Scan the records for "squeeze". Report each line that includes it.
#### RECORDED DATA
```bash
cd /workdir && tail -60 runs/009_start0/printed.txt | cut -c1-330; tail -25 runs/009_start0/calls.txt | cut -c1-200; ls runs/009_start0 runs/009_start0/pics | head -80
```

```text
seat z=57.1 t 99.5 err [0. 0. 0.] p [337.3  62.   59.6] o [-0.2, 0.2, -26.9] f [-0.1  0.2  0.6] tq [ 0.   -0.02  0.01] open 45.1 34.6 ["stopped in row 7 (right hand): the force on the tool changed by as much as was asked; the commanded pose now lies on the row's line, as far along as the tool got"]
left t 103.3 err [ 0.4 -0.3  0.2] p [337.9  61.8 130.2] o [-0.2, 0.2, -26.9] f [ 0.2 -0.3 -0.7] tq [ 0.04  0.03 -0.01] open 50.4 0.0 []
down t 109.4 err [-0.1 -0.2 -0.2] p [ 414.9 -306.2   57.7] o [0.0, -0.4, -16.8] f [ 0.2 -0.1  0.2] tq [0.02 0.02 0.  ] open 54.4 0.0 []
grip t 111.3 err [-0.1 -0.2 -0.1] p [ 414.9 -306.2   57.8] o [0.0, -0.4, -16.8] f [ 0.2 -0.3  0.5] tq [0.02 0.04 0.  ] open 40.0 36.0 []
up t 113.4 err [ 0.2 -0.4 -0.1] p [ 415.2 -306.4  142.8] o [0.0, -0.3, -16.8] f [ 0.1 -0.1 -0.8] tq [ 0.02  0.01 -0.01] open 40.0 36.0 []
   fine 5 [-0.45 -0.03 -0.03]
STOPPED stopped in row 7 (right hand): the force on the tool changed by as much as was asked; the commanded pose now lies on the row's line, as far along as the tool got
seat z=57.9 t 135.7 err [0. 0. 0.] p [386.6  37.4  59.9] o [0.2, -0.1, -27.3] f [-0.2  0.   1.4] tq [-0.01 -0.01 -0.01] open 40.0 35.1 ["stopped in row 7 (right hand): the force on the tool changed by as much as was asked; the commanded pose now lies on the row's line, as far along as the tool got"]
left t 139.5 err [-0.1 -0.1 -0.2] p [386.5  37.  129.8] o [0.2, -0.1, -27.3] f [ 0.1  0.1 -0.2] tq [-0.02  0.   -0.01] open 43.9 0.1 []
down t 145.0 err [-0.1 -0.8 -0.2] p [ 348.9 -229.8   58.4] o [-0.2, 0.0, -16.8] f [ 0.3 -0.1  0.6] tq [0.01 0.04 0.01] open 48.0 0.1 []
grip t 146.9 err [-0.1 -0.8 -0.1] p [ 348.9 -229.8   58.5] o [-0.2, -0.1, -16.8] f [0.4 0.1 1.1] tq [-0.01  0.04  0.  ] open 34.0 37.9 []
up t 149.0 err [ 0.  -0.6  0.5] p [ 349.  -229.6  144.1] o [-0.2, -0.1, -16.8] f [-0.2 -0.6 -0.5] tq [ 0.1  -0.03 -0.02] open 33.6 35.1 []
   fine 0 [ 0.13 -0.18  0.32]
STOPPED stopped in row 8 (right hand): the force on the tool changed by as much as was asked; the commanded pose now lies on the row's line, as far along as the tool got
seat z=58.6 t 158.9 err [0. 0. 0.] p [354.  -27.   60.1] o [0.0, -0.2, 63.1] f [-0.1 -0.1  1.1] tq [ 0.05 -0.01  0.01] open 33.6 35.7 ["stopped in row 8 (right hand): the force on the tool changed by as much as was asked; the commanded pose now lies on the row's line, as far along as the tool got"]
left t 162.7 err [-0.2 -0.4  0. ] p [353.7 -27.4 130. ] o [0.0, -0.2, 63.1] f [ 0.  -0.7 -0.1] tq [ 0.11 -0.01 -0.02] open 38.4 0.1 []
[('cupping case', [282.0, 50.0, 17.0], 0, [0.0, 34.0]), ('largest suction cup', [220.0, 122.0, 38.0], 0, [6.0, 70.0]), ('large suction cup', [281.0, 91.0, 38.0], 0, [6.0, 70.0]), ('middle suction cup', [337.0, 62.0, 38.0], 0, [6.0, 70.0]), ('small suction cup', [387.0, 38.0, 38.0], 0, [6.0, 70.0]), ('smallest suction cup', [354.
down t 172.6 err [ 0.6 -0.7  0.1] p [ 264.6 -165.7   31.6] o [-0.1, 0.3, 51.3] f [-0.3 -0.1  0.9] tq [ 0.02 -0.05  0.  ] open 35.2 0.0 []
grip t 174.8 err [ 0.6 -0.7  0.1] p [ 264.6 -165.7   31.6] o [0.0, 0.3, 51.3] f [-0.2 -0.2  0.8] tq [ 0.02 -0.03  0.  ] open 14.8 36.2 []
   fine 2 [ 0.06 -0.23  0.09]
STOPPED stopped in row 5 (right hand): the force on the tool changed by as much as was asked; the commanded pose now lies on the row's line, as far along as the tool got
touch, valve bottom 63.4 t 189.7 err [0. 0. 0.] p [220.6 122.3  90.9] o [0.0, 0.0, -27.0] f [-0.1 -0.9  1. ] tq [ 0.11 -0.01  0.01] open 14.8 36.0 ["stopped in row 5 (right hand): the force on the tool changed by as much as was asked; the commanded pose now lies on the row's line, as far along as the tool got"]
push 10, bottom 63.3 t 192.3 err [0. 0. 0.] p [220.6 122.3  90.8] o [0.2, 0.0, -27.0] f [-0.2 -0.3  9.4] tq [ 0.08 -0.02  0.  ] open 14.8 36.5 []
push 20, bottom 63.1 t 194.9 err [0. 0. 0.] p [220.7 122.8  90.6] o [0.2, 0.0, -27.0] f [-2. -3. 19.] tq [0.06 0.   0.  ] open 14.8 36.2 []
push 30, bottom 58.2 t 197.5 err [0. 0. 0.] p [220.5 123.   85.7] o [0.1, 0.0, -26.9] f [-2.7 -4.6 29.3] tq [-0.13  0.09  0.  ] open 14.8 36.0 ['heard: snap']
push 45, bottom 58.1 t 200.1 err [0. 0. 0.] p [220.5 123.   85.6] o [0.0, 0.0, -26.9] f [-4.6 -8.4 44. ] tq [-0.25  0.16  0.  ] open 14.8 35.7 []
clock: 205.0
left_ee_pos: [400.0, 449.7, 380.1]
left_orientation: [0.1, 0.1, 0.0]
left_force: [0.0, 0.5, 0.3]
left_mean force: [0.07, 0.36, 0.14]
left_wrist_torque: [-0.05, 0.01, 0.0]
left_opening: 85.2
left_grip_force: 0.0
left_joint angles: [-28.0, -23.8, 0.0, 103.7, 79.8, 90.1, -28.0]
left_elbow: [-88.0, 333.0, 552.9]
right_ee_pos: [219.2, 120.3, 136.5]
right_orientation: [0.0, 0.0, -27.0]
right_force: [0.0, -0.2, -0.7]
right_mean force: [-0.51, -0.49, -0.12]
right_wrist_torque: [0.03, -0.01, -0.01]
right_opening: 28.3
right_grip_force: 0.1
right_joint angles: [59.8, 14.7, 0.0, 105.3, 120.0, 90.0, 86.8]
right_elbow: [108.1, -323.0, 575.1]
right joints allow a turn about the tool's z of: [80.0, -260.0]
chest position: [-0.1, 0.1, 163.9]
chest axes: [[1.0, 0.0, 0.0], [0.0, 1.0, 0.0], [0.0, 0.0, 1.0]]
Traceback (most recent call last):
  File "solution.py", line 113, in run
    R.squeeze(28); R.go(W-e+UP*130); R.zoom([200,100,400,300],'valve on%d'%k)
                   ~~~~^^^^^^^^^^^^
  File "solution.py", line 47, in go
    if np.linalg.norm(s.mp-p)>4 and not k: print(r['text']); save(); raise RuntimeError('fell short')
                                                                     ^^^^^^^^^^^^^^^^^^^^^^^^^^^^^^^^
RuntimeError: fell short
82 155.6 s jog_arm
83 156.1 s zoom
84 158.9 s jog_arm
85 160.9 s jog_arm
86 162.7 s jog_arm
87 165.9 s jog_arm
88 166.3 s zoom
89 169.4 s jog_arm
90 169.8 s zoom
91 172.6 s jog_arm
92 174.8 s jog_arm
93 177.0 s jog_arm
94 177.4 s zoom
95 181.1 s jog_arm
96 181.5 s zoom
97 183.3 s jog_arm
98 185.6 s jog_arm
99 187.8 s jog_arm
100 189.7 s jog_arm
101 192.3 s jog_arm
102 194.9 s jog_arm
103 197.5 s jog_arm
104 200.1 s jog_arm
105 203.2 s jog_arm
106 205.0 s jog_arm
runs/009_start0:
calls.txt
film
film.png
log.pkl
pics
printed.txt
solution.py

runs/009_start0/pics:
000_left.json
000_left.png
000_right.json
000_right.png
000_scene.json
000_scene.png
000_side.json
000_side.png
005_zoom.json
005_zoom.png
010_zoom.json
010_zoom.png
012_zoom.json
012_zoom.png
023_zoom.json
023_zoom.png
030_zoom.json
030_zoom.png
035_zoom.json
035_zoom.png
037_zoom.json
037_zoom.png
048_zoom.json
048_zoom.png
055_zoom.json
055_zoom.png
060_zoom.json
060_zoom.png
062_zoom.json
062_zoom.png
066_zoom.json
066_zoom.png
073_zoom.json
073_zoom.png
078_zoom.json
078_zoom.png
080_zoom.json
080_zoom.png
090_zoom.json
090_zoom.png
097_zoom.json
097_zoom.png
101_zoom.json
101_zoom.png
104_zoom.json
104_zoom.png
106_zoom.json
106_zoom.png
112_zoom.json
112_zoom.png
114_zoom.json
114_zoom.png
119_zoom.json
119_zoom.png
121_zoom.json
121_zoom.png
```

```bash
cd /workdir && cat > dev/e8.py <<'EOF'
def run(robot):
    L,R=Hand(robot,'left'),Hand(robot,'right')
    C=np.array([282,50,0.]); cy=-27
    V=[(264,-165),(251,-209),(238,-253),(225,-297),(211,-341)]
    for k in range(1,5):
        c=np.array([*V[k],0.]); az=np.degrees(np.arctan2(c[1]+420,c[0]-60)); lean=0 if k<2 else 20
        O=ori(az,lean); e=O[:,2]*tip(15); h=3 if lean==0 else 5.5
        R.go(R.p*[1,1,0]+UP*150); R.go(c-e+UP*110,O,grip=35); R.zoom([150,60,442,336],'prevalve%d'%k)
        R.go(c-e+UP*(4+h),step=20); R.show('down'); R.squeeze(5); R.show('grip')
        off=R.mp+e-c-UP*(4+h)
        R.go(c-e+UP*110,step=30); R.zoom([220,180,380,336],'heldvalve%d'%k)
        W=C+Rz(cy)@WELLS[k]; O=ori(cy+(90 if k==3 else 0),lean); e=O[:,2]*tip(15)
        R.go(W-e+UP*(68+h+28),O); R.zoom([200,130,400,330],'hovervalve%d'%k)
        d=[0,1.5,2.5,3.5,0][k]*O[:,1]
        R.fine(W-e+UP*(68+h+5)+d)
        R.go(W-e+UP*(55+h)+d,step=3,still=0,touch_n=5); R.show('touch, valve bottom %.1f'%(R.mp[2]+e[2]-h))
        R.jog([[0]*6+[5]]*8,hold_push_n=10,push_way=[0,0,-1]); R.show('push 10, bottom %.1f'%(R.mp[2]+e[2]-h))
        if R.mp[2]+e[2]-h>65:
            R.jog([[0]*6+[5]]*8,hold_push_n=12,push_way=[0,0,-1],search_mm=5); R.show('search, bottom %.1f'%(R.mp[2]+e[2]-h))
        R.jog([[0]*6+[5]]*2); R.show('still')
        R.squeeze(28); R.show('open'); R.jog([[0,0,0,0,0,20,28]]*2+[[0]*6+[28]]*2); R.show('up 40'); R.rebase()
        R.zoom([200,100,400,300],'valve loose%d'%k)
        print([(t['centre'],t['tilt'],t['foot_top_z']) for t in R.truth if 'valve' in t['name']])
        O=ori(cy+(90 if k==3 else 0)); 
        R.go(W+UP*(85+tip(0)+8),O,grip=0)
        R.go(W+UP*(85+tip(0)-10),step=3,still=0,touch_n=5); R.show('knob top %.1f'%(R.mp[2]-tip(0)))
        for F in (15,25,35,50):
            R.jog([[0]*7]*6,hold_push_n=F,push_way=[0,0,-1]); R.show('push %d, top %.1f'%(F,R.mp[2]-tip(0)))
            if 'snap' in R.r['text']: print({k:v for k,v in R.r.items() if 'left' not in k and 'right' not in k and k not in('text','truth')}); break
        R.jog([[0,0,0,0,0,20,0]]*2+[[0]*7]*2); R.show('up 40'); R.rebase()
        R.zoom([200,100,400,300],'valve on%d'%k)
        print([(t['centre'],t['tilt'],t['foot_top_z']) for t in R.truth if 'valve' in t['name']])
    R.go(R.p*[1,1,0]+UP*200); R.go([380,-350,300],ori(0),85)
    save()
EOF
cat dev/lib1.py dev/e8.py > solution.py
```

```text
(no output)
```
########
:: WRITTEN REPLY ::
    R.squeeze(28); R.go(W-e+UP*130); R.zoom([200,100,400,300],'valve on%d'%k)
        R.go(c-e+UP*(4+h),step=20); R.show('down'); R.squeeze(5); R.show('grip')
        R.squeeze(28); R.show('open'); R.jog([[0,0,0,0,0,20,28]]*2+[[0]*6+[28]]*2); R.show('up 40'); R.rebase()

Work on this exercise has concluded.